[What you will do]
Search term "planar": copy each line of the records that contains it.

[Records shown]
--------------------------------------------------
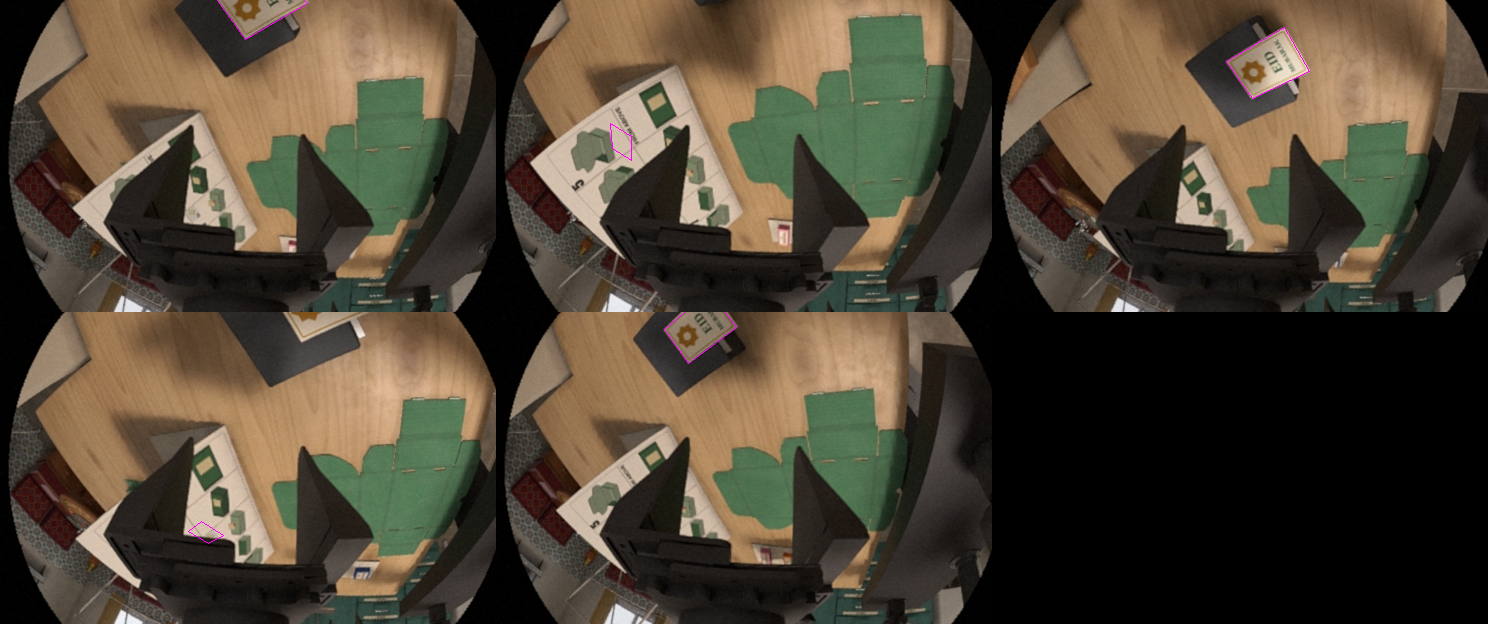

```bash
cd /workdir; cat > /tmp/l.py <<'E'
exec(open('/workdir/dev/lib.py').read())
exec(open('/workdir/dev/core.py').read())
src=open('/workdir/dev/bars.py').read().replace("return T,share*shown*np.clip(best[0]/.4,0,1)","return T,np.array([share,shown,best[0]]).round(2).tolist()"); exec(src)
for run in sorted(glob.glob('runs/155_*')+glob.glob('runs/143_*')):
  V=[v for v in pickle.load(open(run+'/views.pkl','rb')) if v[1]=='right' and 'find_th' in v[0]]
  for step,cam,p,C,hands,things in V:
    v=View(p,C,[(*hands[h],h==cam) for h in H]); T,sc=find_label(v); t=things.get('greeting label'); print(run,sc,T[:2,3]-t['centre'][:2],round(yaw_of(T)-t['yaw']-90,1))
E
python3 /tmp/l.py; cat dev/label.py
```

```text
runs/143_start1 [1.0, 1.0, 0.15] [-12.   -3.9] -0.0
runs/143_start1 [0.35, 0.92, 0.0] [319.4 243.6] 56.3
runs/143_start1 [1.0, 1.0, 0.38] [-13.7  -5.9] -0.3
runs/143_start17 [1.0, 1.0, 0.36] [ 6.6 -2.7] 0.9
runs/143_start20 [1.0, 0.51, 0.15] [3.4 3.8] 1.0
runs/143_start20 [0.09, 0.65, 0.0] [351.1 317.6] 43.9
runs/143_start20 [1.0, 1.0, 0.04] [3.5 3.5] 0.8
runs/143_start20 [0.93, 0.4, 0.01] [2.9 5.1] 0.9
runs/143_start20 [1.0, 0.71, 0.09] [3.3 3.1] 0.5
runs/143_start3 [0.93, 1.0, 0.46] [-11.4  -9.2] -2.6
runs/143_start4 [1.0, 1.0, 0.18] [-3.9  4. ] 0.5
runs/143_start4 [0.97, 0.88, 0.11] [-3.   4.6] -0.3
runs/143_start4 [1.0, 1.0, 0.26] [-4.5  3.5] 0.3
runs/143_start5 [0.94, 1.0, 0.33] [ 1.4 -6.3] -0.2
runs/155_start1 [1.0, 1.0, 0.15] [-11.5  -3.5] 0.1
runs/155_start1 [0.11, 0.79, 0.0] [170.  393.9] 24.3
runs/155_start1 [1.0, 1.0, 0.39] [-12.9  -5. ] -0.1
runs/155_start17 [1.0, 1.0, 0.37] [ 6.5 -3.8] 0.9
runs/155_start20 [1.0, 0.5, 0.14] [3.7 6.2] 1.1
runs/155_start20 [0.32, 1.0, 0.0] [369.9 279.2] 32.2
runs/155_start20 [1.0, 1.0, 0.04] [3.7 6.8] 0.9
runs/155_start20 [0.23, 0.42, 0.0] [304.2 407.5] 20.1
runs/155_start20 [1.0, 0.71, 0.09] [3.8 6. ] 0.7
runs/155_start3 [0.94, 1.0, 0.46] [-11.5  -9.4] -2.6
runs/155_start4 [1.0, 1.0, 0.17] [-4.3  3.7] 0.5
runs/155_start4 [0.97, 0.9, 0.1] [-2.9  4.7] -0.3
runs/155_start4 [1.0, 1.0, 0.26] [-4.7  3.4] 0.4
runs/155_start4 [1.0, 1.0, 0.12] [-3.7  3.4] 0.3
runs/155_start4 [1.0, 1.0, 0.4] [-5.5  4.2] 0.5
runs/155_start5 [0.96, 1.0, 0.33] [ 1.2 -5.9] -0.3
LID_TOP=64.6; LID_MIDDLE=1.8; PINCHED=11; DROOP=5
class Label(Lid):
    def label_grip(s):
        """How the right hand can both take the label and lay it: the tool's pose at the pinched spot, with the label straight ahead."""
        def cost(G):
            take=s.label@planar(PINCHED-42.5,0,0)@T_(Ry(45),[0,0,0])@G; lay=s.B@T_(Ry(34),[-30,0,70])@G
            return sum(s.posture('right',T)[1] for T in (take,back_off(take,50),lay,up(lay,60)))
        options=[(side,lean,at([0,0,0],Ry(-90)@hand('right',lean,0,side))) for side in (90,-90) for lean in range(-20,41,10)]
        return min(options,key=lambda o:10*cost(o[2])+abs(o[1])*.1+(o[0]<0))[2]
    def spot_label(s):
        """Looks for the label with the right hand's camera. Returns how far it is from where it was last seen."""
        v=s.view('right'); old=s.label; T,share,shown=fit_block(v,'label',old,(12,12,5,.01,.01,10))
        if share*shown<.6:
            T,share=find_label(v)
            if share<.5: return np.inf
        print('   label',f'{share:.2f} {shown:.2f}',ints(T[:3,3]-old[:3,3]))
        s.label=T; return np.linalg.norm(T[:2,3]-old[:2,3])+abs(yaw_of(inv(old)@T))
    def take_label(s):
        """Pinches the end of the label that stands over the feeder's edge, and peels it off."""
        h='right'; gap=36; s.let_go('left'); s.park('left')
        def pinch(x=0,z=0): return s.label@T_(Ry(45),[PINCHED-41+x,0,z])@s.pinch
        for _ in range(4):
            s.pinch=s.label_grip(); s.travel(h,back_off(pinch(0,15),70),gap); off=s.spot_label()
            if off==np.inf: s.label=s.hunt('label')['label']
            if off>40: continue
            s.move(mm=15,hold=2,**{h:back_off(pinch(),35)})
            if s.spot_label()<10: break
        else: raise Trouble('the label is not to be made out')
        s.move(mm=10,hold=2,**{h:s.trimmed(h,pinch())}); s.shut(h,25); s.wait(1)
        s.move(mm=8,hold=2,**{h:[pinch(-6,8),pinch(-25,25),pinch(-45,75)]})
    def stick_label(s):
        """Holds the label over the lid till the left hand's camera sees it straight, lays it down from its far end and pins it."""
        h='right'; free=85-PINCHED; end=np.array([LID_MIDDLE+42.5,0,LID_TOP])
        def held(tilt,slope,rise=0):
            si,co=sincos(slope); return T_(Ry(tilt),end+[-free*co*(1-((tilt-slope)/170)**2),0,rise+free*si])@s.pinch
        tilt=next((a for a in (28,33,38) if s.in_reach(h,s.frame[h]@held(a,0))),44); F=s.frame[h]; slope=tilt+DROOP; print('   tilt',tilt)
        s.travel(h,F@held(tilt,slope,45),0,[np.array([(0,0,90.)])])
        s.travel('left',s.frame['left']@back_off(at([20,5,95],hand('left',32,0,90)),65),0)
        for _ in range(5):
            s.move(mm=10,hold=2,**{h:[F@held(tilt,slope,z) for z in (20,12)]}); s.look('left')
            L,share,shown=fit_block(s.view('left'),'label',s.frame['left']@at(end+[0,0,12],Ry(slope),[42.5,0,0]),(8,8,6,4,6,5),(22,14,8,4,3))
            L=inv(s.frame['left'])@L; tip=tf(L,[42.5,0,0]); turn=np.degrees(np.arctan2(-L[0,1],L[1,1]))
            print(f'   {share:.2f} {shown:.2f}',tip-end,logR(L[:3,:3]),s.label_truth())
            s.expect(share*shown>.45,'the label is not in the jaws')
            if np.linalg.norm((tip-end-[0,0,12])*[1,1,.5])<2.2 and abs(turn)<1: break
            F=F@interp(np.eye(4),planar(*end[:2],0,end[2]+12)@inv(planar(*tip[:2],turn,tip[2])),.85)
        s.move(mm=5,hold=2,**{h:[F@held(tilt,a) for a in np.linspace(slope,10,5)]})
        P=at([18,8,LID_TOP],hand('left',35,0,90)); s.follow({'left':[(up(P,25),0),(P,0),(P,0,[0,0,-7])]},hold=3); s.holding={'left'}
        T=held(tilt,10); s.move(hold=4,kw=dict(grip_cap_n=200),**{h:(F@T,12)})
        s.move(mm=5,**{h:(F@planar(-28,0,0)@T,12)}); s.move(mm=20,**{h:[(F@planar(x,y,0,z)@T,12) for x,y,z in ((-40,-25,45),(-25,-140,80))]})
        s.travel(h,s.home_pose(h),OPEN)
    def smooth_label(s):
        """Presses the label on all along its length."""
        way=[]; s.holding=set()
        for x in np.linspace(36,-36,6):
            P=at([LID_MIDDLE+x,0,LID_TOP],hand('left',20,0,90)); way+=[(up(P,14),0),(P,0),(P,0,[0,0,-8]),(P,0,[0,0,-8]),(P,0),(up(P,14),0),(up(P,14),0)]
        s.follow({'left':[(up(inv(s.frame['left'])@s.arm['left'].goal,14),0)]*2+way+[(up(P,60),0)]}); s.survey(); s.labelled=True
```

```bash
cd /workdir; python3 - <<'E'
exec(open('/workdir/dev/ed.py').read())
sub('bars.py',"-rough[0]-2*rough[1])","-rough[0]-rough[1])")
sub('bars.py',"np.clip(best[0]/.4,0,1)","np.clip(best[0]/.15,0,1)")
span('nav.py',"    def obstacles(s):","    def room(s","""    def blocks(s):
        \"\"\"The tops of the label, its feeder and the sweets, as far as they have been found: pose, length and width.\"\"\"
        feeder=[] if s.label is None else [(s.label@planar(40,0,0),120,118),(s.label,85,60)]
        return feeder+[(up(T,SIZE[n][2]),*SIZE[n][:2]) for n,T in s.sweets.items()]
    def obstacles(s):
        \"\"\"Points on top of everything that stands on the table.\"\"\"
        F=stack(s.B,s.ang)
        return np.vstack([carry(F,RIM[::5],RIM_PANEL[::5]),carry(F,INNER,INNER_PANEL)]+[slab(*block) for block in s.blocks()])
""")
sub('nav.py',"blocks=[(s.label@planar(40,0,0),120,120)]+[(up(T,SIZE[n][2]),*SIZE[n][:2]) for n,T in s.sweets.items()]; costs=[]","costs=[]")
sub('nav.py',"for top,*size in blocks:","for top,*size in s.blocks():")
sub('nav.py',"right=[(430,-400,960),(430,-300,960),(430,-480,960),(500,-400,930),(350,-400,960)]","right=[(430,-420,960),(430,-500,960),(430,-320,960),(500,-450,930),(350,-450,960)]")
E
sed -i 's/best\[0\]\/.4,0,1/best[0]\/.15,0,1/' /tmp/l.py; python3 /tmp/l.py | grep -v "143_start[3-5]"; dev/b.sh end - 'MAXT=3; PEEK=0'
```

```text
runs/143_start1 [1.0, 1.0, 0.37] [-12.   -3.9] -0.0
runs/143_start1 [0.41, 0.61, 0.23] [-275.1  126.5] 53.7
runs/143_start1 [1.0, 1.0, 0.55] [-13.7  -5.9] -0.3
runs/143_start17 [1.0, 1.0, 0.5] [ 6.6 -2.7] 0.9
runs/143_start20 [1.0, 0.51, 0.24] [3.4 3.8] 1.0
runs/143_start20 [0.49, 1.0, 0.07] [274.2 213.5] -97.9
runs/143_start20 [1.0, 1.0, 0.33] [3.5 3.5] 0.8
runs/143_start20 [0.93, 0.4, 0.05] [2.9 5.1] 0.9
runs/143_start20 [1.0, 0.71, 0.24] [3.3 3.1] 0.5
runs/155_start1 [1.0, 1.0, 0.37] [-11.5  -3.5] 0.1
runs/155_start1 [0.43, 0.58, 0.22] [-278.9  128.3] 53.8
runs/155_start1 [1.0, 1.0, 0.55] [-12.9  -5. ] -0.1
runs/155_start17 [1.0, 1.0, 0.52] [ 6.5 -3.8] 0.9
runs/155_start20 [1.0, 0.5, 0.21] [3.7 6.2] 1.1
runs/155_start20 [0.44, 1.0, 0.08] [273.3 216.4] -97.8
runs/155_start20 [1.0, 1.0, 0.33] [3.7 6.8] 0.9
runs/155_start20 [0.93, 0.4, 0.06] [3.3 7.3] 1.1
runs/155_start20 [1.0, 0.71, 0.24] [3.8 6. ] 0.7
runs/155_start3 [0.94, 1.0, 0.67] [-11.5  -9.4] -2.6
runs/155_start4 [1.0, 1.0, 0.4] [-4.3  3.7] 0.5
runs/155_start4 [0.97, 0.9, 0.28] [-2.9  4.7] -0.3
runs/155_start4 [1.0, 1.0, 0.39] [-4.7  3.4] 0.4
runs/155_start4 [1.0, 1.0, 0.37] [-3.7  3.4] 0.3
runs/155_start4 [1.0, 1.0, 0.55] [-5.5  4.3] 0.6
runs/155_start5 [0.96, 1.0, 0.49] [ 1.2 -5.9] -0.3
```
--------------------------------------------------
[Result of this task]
            take=s.label@planar(PINCHED-42.5,0,0)@T_(Ry(45),[0,0,0])@G; lay=s.B@T_(Ry(34),[-30,0,70])@G
            F=F@interp(np.eye(4),planar(*end[:2],0,end[2]+12)@inv(planar(*tip[:2],turn,tip[2])),.85)
        s.move(mm=5,**{h:(F@planar(-28,0,0)@T,12)}); s.move(mm=20,**{h:[(F@planar(x,y,0,z)@T,12) for x,y,z in ((-40,-25,45),(-25,-140,80))]})
        feeder=[] if s.label is None else [(s.label@planar(40,0,0),120,118),(s.label,85,60)]
sub('nav.py',"blocks=[(s.label@planar(40,0,0),120,120)]+[(up(T,SIZE[n][2]),*SIZE[n][:2]) for n,T in s.sweets.items()]; costs=[]","costs=[]")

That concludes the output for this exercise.